Thousands of Flights Delayed or Canceled This Holiday Weekend; Glitch May Cause 12,000 American Airlines Flights to Not Have Pilots in July

The Blaze

A computer glitch has caused an estimated 12,000 American Airlines flights to not have pilots in the month of July. There have also been thousands of delays or cancellations for this Fourth of July travel weekend.

Newsweek reported, “On Friday, American Airlines alone had to delay nearly 1,000 flights, with the industry overall suffering over 1,100 cancellations and nearly 11,000 delays. The issue leveled off somewhat on Saturday, with only around 3,000 flights being canceled.”

NBC News reported on Saturday, “More than 12,000 July flights lacked either a captain, first officer or both, after pilots dropped assignments, the Allied Pilots Association said earlier.”

ABC News reporter Gio Benitez wrote on Twitter, “An overnight computer glitch has allowed thousands of American Airlines pilots to drop their scheduled flights. The union says at least 12,000 flights are now without pilots starting tomorrow through the end of July.”

According to Benitez, there was a similar situation that happened in 2017, “The airline offered double pay to get the pilots back in the air. No such offer has been made just yet.”

American Airlines said in a statement, “We have become aware of a technical issue with our Trip Trade with Open Time System (TTOT). We understand these are important tools for our pilots and are working as quickly as possible. We will provide updates throughout the day as we learn more.”

American Airlines claimed that there would be no impact on the holiday weekend operation, according to Benitez.

The Daily Mail reported, “Pilots typically go by month-to-month schedules on the Preferential Bidding System. In most cases, staff with seniority and override more junior staff’s requests for certain routes or days off.”

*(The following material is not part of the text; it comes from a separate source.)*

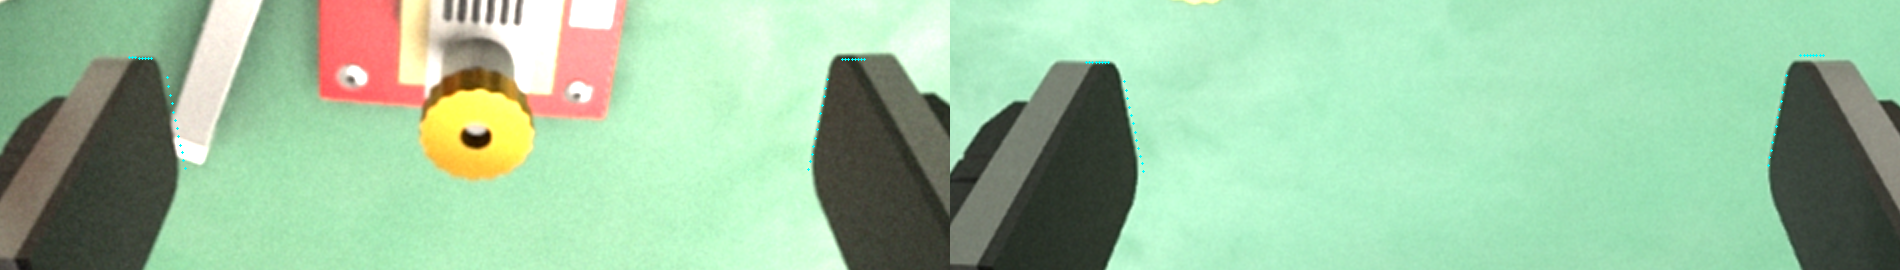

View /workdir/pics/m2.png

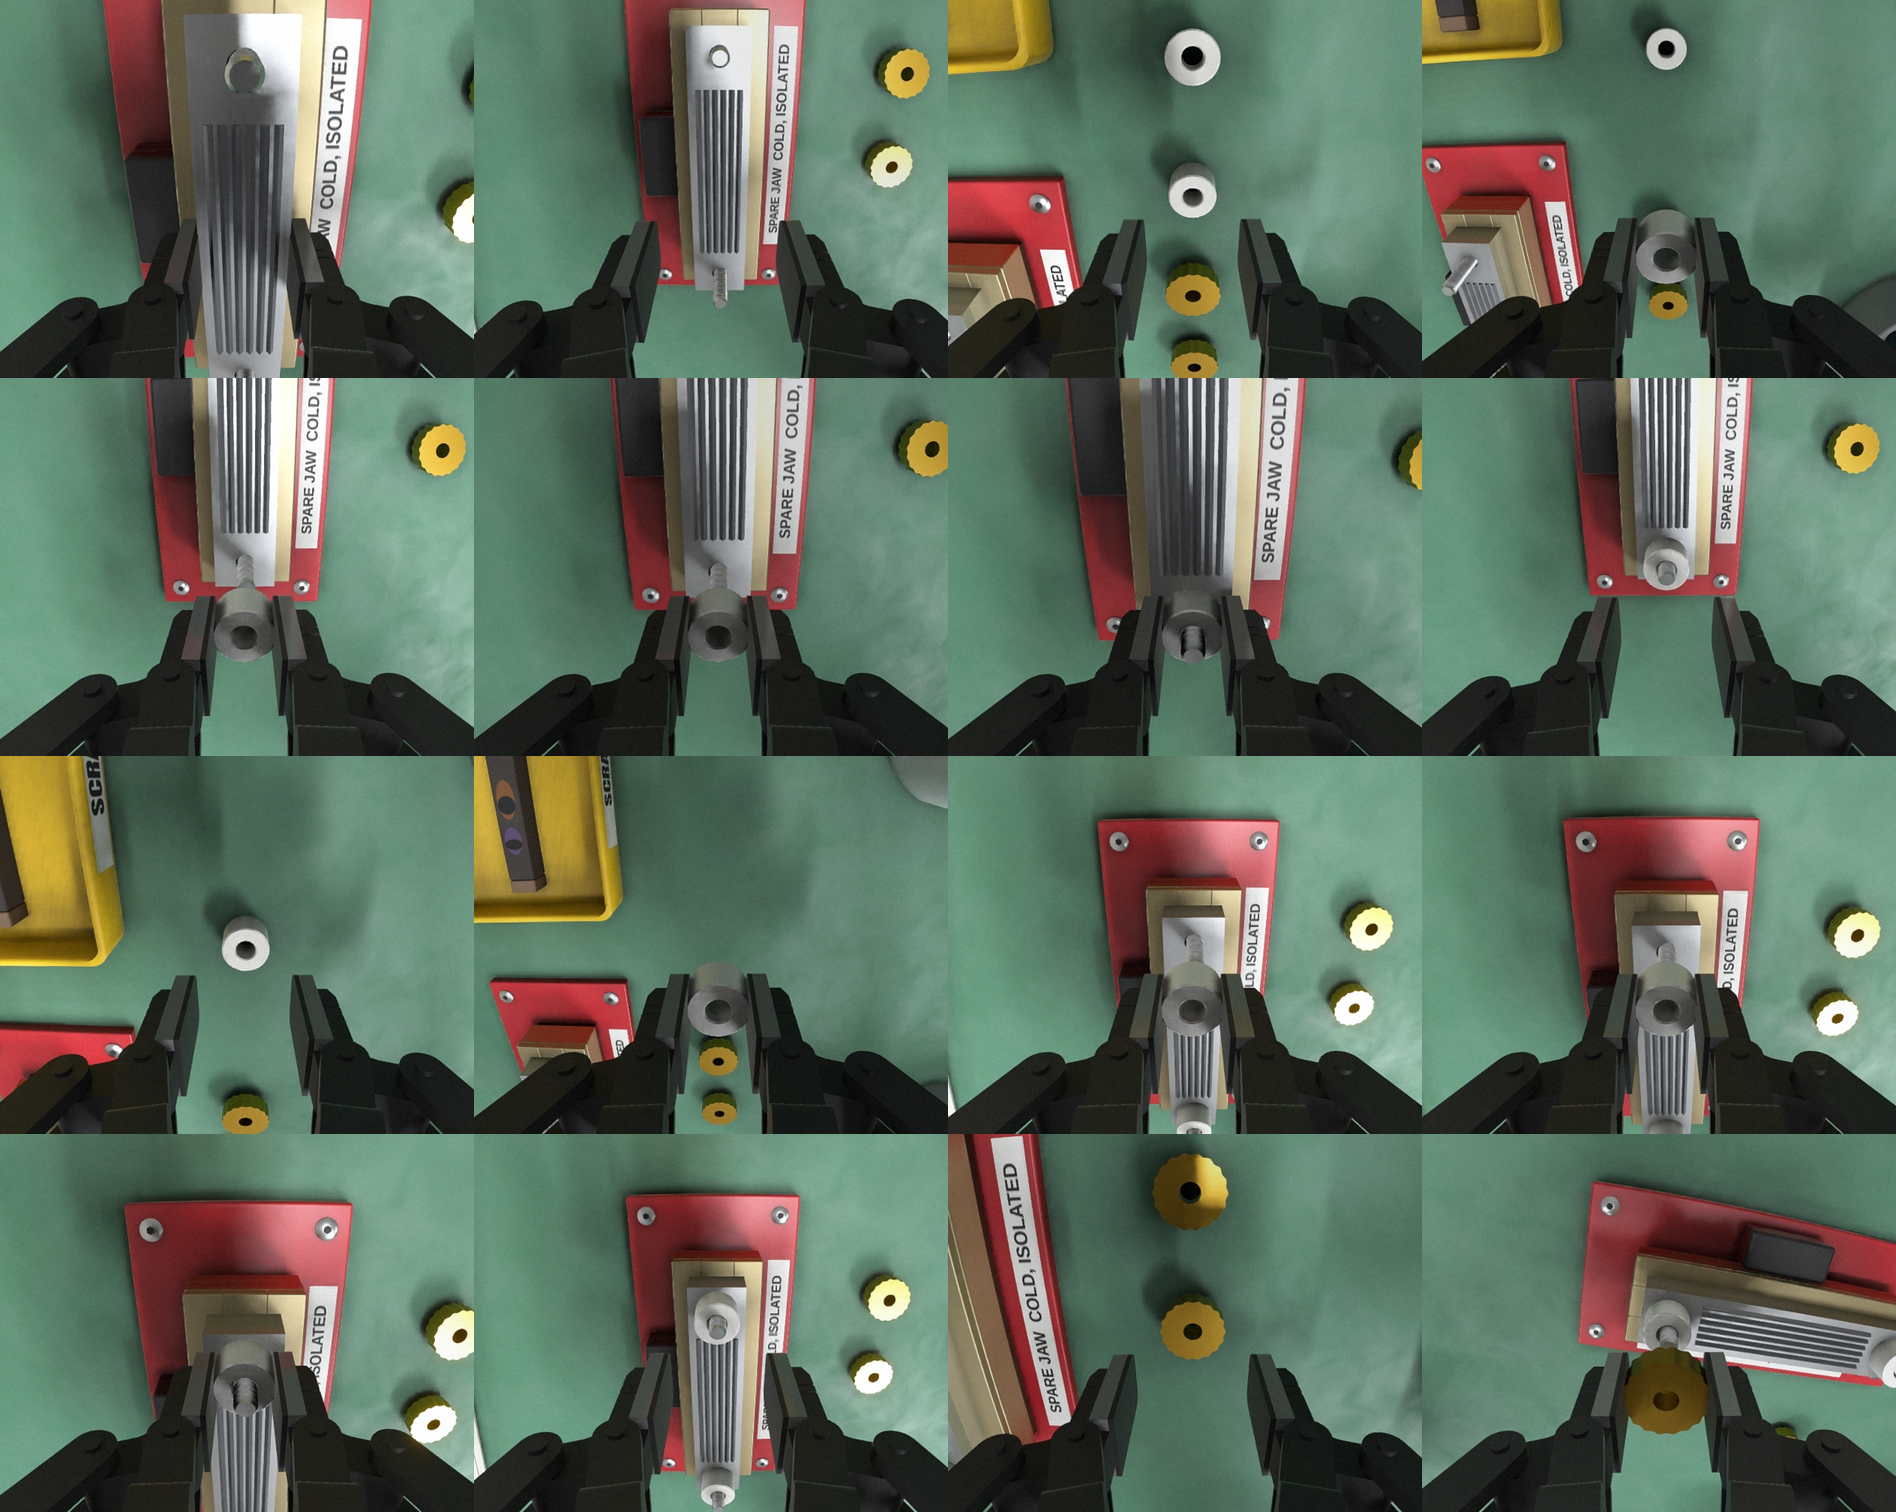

Transportation Secretary Pete Buttigieg wrote on Twitter, “When deciding whether to accept miles, it’s helpful to know their value, which varies, but often is estimated at 1 to 1.5 cents per mile. For example, my connecting flight got canceled last night. At first, the airline offered 2500 miles, which I estimate is worth about 30 bucks. But I claimed the refund for the canceled portion instead, and it worked out to be $112.07.”

Staffing shortages and major thunderstorms have already interrupted commercial airline flight service this summer.

“Certain jobs cannot be filled quickly, nor should they be when it’s as critical as, you know, pilots,” William McGee – a senior fellow for aviation at American Economic Liberties Project – told the Fort Worth Star-Telegram. “And so now we have this shortage. There’s just no way it’s going to be fixed this summer.”